Ceci dit, je n’ai pas vu cette édition Panini : si ça se trouve, elle a une colo sobre. Mais je ne crois, sérieux.
C’est toujours ce qui m’a refroidi de prendre le TBP, ces couleurs refaites. Que, pour le coup, je trouve plus datées que le dessin de Zeck lui-même.

Je crois qu’il n’y a pas de « style visuel de l’époque ». Surtout chez Zeck, qui n’avait quand même pas le look des dessins populaires de l’époque. C’était pas John Byrne quand Byrne était au sommet, et c’était pas Silvestri quand Silvestri était une vedette. Même s’il a des qualités de chacun.
Qui plus est, je ne crois pas à un « style d’époque ». Ça voudrait dire qu’à un moment M (ou un temps T ou une époque É, comme vous voulez), tout le monde dessine pareil. Et il y a tellement de disparité entre un Zeck, un Buscema, un Golden, un Adams, qu’il reste quand même difficile de les dates.

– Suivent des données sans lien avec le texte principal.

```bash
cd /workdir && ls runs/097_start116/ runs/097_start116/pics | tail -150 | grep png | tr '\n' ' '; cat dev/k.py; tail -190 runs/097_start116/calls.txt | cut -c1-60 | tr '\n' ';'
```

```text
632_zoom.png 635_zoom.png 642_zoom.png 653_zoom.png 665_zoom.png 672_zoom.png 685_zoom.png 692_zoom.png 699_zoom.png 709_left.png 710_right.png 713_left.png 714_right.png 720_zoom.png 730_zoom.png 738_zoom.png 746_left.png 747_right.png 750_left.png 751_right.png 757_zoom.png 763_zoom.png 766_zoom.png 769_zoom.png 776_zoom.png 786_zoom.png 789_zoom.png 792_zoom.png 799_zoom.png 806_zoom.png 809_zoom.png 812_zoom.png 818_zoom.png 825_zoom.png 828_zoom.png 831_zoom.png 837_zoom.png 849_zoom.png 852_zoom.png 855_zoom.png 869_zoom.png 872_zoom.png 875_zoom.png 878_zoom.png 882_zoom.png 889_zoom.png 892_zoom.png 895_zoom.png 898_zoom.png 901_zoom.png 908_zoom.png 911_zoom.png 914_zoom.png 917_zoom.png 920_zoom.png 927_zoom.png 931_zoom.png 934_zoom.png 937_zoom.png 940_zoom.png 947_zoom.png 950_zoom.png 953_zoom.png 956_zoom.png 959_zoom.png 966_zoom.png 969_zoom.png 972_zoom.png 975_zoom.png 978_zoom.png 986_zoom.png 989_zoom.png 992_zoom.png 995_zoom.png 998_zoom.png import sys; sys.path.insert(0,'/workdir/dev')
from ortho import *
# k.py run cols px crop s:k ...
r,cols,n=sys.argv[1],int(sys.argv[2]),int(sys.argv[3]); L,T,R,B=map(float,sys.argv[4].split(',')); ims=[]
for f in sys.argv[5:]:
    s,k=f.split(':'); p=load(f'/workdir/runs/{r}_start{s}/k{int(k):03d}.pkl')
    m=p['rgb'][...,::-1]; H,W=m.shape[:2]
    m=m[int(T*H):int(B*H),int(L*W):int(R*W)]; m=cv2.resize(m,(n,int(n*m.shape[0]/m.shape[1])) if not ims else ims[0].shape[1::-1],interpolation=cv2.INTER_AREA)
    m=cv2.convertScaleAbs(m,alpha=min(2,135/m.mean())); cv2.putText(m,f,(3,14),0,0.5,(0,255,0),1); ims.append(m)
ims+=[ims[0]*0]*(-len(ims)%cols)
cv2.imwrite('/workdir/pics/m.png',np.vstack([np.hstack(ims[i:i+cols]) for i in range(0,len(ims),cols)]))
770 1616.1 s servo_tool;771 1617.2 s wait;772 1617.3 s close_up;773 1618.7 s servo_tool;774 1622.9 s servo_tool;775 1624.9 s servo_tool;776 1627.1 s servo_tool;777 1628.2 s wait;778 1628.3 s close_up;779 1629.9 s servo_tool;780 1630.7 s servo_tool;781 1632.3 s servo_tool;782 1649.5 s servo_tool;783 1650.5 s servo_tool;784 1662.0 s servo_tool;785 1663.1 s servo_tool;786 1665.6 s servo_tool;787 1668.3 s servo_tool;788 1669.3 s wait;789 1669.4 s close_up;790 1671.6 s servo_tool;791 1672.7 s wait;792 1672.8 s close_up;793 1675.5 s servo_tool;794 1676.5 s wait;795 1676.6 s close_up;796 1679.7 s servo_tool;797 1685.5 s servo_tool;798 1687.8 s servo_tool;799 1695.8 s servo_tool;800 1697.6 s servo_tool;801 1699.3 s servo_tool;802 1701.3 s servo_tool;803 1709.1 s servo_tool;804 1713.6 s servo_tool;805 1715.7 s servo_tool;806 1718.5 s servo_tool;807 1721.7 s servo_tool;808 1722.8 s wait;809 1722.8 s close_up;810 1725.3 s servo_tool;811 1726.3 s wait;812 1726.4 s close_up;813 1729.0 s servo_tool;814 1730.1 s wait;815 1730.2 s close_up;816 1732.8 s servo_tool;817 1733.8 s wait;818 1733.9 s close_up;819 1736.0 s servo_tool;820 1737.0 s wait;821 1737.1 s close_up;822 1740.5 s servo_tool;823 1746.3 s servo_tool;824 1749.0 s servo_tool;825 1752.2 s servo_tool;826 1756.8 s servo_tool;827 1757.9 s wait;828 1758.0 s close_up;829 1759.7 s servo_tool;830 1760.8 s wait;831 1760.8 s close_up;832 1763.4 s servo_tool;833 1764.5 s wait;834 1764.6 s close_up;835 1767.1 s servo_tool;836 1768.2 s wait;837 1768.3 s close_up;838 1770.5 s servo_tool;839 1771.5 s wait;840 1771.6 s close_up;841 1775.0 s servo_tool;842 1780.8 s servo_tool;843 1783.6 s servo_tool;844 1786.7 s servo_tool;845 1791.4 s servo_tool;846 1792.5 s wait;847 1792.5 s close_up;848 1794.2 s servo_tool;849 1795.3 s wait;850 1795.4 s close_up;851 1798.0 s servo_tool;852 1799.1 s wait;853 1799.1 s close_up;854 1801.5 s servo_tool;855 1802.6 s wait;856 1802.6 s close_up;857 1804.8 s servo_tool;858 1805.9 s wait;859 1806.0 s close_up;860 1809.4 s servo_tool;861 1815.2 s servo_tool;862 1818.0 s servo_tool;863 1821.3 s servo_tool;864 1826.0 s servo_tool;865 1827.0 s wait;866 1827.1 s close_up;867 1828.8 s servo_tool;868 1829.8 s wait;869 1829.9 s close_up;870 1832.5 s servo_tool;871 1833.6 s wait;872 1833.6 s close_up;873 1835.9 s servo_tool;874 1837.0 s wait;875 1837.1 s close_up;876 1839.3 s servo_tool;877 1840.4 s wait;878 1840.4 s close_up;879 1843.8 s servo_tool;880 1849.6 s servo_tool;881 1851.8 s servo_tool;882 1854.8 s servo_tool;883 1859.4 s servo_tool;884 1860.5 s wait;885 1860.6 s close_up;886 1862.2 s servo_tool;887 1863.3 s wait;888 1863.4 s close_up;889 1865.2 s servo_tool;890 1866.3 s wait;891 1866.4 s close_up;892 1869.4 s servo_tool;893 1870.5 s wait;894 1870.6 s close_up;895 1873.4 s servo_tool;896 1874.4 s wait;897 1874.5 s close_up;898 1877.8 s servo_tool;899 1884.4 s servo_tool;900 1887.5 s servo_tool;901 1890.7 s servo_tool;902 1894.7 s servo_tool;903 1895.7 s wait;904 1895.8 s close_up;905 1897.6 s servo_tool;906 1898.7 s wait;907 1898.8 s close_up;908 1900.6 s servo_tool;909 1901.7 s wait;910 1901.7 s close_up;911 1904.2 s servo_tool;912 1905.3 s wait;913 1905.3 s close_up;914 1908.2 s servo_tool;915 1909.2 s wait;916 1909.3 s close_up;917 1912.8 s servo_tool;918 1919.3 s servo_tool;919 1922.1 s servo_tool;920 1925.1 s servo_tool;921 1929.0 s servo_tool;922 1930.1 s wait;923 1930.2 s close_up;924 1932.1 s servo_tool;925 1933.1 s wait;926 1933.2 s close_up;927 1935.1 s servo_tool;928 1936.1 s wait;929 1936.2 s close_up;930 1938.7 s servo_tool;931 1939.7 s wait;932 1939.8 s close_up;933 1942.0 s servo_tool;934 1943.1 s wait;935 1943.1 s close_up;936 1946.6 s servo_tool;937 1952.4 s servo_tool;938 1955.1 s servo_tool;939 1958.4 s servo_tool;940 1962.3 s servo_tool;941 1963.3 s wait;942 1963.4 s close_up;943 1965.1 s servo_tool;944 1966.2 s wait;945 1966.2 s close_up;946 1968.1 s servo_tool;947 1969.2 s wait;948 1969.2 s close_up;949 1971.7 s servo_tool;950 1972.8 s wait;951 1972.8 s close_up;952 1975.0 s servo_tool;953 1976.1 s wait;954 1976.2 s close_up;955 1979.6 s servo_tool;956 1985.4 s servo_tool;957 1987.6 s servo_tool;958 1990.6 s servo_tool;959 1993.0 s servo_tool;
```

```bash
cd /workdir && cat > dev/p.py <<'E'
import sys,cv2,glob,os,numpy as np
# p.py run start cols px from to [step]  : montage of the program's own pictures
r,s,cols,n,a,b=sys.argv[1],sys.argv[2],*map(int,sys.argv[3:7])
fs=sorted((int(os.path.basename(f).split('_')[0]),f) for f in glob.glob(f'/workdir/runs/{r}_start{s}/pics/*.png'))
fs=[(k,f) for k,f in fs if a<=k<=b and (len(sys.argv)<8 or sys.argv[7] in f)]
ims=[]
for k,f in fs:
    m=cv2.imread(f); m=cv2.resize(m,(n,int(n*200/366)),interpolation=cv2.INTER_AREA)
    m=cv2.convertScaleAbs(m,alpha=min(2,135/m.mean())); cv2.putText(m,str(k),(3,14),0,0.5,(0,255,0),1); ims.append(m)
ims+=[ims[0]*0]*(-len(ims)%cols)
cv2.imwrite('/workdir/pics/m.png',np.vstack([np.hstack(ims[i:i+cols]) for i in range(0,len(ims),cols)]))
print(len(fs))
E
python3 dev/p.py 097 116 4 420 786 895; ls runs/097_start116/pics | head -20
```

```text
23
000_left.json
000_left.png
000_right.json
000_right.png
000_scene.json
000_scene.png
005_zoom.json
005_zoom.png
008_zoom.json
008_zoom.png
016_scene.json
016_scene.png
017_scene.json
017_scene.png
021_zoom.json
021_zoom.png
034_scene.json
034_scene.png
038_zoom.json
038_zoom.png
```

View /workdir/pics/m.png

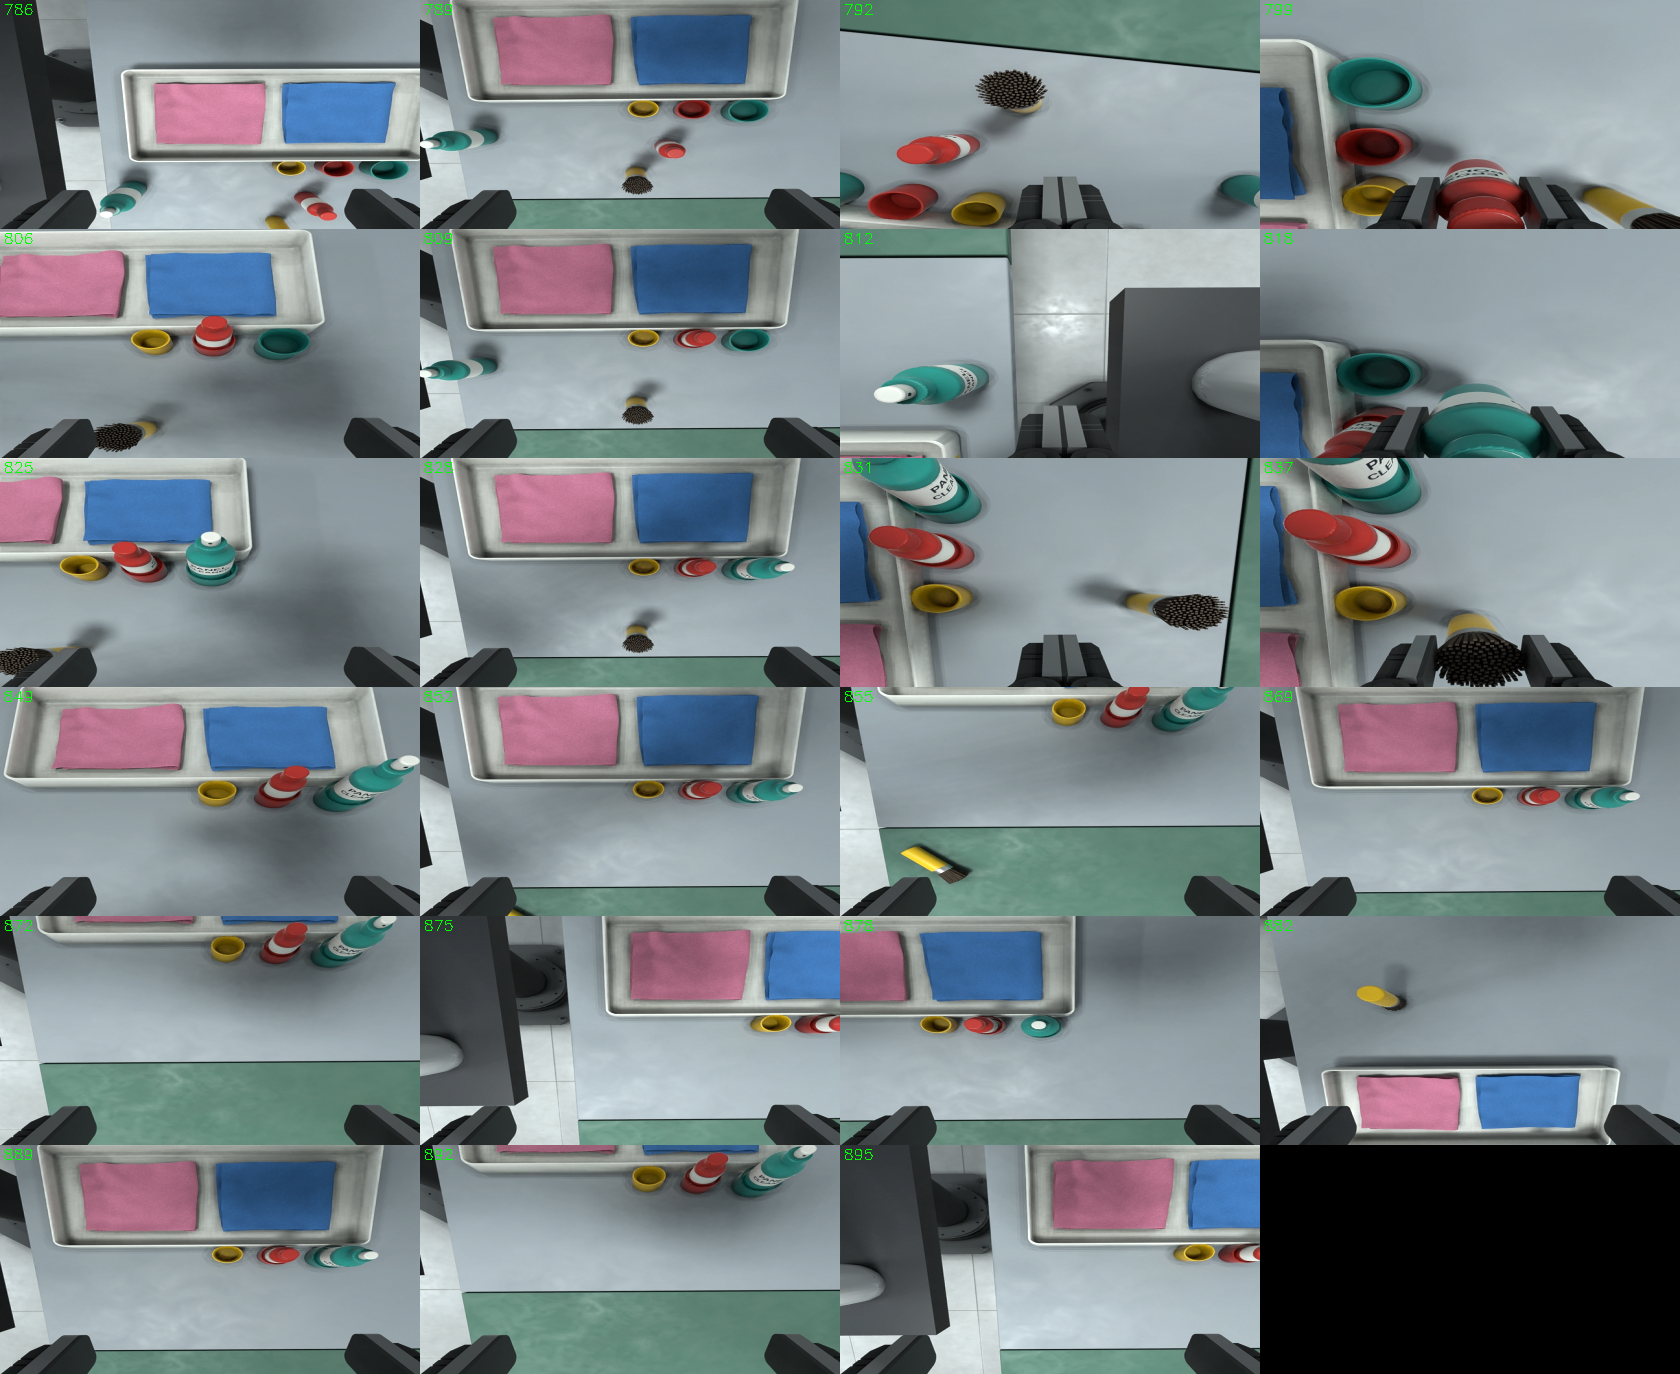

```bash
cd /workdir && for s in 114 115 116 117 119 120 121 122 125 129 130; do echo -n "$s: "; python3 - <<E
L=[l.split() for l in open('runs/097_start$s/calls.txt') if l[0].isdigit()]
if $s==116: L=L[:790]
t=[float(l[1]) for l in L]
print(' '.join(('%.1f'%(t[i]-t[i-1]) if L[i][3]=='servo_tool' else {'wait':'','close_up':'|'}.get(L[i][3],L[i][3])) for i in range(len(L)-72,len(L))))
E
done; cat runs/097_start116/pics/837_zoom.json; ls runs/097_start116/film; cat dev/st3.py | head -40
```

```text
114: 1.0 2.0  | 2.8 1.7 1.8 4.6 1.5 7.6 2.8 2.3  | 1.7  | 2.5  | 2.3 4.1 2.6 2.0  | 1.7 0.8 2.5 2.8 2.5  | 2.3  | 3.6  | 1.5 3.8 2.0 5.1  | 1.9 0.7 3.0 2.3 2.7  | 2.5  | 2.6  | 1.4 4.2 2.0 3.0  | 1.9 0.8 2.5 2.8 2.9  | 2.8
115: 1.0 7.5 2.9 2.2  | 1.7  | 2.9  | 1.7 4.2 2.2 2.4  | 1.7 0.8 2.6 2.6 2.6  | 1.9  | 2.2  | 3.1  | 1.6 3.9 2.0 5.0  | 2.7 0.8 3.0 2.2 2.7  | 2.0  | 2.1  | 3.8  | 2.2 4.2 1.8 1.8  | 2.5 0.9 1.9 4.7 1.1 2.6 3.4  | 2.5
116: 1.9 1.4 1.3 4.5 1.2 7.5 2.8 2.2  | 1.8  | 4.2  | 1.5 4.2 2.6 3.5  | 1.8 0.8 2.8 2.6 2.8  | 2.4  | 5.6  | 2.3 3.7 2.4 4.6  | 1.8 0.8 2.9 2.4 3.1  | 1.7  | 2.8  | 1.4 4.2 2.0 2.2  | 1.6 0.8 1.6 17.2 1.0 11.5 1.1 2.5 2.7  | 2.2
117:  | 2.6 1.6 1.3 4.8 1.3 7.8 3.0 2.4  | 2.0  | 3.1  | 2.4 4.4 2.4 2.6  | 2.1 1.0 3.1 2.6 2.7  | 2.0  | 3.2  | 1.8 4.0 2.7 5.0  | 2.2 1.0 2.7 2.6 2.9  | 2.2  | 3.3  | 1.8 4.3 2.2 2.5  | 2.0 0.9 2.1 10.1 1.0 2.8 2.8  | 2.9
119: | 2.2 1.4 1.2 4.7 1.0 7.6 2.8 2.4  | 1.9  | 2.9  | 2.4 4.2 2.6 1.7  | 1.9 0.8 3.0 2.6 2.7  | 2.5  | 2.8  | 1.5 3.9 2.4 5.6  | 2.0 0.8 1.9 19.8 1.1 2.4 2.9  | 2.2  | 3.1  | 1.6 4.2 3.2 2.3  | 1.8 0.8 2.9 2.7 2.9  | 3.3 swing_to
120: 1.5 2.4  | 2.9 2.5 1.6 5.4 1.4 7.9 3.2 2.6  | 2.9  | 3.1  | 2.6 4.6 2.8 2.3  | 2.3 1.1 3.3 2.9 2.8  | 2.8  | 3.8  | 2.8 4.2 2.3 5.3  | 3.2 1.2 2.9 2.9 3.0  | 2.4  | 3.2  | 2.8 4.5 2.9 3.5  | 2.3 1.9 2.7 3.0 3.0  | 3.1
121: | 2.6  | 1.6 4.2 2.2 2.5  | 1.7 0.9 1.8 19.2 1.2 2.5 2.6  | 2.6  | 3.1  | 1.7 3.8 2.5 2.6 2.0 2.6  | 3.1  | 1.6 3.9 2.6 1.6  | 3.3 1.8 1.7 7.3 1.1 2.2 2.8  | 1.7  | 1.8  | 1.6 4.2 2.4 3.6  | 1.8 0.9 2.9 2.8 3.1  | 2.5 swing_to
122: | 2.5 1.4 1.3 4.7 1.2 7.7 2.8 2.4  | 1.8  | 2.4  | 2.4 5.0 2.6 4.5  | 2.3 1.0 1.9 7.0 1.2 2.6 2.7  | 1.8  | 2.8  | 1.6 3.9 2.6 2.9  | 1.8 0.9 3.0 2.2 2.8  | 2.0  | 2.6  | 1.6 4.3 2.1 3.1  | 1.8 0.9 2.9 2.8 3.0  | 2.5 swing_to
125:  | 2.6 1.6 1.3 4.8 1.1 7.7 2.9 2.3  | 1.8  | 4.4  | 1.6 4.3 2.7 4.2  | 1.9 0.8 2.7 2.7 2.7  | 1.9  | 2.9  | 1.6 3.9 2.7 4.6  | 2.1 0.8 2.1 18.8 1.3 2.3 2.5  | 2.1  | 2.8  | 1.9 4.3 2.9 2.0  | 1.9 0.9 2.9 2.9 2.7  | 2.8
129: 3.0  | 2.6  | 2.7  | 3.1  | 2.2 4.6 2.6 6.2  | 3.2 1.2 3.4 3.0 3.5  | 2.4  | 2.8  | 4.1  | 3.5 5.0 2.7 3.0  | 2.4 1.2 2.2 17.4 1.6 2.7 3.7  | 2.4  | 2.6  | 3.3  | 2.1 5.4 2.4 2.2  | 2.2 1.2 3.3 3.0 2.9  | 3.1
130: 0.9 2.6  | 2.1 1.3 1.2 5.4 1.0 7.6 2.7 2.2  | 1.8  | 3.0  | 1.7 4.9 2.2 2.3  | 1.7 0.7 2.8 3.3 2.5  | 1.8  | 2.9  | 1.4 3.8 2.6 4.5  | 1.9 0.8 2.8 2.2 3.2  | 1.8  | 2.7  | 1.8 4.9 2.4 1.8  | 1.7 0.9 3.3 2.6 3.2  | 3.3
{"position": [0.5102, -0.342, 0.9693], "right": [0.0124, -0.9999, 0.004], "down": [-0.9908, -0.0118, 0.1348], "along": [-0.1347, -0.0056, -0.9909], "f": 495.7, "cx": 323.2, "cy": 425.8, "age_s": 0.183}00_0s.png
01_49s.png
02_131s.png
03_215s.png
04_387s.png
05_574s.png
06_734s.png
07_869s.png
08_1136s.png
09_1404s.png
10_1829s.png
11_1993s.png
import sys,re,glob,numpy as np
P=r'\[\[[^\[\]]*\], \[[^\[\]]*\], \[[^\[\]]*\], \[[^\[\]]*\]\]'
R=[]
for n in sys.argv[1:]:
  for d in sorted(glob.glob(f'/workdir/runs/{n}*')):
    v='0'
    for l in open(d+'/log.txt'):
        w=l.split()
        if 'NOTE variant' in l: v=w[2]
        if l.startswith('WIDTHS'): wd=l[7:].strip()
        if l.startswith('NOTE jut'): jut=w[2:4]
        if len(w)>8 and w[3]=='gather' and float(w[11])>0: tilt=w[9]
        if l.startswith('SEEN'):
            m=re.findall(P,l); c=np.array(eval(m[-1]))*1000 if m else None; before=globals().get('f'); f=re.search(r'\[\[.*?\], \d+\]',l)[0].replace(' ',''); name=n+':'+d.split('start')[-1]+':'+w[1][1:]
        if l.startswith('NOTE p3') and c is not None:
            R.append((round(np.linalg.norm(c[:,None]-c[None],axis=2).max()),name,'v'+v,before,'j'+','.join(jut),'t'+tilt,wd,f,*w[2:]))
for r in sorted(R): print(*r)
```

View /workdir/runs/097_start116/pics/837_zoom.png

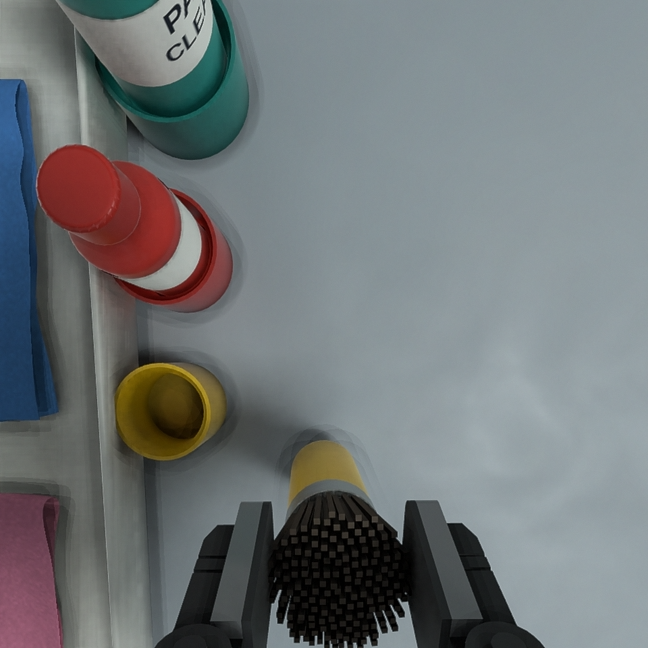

Ce qui se date, c’est les effets de mode. C’est Marvel demandant à ses dessinateurs de dessiner comme Neal Adams, comme Jack Kirby ou comme Rob Liefeld quand ces derniers étaient des stars. Rich Buckler imitant Kirby sur Fantastic Four, c’est effectivement plus daté que sur Deathlok.

C’est à mon sens l’un des sommets de toute l’histoire éditoriale de Spider-Man. Et DeMatteis et Zeck n’ont jamais été aussi bons. Ensemble ou séparément. Il y a un équilibre, une finesse dans l’analyse et dans le cadrage, qui en fait un truc presque parfait.
J’ai pour ma part longtemps pensé que Vermin était de trop, mais en fait, non : d’une part, il sert de déclencheur à plein de choses, d’autres part il permet à DeMatteis de travailler en profondeur sur la dimension totémique animale de la série. Des années avant JMS. Et en beaucoup mieux.
Non vraiment, c’est un chef-d’œuvre.